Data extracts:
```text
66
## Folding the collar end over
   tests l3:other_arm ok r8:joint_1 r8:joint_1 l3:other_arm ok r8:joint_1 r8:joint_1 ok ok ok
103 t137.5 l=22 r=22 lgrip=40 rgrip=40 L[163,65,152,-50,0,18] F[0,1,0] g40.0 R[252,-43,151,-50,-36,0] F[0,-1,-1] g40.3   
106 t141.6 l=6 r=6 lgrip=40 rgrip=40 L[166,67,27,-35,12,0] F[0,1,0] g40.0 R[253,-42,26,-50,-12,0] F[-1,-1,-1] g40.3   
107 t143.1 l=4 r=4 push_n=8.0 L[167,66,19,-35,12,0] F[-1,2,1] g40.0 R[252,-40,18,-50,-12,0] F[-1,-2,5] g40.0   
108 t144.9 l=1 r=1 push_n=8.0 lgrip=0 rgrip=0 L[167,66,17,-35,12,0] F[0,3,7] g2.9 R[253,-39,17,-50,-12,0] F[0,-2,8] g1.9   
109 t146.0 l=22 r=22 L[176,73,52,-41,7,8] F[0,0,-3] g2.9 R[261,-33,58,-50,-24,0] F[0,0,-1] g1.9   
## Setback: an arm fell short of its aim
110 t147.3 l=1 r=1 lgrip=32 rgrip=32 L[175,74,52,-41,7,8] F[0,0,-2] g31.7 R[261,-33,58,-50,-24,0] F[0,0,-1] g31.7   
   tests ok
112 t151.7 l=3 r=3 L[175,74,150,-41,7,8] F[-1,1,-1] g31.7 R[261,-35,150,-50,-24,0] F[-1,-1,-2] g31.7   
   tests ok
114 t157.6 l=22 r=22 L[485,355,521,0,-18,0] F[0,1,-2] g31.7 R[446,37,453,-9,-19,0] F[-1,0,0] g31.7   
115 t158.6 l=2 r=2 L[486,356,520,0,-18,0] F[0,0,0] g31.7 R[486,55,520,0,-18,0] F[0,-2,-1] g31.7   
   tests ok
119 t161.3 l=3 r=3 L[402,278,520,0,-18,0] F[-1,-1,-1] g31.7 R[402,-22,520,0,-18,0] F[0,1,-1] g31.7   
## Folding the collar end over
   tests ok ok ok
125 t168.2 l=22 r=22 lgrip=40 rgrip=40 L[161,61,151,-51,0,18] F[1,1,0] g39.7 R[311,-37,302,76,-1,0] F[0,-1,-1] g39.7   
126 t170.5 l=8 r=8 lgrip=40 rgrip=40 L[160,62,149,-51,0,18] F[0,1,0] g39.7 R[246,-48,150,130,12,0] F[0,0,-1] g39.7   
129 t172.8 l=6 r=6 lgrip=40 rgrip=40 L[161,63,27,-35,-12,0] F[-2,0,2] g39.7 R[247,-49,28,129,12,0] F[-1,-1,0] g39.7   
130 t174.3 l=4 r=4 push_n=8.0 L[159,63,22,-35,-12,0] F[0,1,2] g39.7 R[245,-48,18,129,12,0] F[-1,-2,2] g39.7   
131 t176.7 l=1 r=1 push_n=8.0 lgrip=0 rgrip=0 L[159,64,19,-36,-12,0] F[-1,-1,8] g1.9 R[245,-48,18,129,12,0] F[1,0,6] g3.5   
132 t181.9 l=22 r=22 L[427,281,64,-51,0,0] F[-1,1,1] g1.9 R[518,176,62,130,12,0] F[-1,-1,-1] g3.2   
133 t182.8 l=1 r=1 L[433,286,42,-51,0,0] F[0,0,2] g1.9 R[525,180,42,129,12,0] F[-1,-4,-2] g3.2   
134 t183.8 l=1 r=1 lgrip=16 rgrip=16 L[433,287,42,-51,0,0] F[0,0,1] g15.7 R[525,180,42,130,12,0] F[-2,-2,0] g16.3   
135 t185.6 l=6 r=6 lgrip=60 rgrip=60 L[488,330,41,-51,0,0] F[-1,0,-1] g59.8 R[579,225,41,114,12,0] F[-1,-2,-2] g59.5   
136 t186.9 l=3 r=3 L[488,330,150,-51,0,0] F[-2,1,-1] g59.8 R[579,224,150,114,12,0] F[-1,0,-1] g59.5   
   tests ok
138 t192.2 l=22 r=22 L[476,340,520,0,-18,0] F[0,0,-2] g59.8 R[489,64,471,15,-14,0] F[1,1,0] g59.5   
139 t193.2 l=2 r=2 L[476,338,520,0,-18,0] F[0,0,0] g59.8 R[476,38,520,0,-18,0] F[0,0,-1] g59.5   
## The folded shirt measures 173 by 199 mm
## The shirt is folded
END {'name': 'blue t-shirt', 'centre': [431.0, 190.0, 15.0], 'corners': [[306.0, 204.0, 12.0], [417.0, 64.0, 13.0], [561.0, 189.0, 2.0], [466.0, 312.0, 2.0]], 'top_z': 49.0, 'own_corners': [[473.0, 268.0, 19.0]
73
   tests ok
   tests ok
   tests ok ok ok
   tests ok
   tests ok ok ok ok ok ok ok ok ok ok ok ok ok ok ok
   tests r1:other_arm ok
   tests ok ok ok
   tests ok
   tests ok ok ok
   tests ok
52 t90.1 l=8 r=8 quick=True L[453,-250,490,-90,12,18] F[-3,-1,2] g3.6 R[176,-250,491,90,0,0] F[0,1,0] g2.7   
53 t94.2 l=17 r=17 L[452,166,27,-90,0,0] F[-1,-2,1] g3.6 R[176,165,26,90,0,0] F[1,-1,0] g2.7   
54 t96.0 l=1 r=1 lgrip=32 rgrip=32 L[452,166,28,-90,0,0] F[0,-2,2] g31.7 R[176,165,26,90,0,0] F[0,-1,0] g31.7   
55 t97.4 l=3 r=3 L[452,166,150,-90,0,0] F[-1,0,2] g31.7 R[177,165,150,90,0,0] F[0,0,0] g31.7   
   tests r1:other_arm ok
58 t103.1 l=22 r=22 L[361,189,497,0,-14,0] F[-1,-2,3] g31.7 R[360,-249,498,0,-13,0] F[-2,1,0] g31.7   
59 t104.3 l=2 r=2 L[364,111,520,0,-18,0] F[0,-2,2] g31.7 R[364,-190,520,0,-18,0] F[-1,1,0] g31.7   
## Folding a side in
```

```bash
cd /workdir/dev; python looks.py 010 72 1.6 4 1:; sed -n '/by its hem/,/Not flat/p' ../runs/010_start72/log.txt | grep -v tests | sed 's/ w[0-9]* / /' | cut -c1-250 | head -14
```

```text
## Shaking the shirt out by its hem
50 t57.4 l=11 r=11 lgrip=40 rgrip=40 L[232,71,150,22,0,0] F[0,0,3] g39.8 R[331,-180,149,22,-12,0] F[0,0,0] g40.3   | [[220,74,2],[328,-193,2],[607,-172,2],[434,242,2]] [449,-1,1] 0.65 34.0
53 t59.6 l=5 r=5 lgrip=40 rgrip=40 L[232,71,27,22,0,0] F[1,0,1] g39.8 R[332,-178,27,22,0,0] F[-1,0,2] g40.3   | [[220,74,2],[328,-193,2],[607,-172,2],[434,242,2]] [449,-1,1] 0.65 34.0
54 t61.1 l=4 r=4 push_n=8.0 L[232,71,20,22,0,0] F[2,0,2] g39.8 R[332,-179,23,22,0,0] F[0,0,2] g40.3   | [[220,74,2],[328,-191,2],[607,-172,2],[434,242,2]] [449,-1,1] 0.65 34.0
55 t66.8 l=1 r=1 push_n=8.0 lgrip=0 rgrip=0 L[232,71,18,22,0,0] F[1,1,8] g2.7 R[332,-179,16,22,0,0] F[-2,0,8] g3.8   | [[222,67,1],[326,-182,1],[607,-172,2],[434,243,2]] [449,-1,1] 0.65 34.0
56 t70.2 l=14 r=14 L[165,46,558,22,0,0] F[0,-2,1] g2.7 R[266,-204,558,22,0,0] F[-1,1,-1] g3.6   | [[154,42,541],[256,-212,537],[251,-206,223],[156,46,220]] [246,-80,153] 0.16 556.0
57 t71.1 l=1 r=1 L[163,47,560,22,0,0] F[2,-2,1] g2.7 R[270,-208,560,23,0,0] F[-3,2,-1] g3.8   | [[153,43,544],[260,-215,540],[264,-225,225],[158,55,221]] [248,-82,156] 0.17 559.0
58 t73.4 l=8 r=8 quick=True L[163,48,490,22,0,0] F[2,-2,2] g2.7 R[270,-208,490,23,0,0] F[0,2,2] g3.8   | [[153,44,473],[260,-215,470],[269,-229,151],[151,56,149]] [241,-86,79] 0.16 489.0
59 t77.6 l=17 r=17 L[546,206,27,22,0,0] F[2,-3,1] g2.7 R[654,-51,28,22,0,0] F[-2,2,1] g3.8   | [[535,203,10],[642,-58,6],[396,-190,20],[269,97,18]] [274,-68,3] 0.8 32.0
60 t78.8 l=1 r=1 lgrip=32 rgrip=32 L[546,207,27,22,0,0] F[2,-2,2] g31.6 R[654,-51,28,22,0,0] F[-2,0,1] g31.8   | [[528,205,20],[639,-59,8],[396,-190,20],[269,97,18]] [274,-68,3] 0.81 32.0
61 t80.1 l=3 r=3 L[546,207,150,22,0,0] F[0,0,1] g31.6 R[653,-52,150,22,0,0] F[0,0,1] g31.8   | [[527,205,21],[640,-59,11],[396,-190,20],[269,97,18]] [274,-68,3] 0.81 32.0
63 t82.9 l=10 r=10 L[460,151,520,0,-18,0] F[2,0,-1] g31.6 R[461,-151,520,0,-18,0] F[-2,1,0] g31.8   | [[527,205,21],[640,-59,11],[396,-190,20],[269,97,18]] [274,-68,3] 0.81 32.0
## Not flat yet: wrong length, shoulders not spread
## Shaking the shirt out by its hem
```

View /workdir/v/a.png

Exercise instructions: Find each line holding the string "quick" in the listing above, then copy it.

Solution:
52 t90.1 l=8 r=8 quick=True L[453,-250,490,-90,12,18] F[-3,-1,2] g3.6 R[176,-250,491,90,0,0] F[0,1,0] g2.7   
58 t73.4 l=8 r=8 quick=True L[163,48,490,22,0,0] F[2,-2,2] g2.7 R[270,-208,490,23,0,0] F[0,2,2] g3.8   | [[153,44,473],[260,-215,470],[269,-229,151],[151,56,149]] [241,-86,79] 0.16 489.0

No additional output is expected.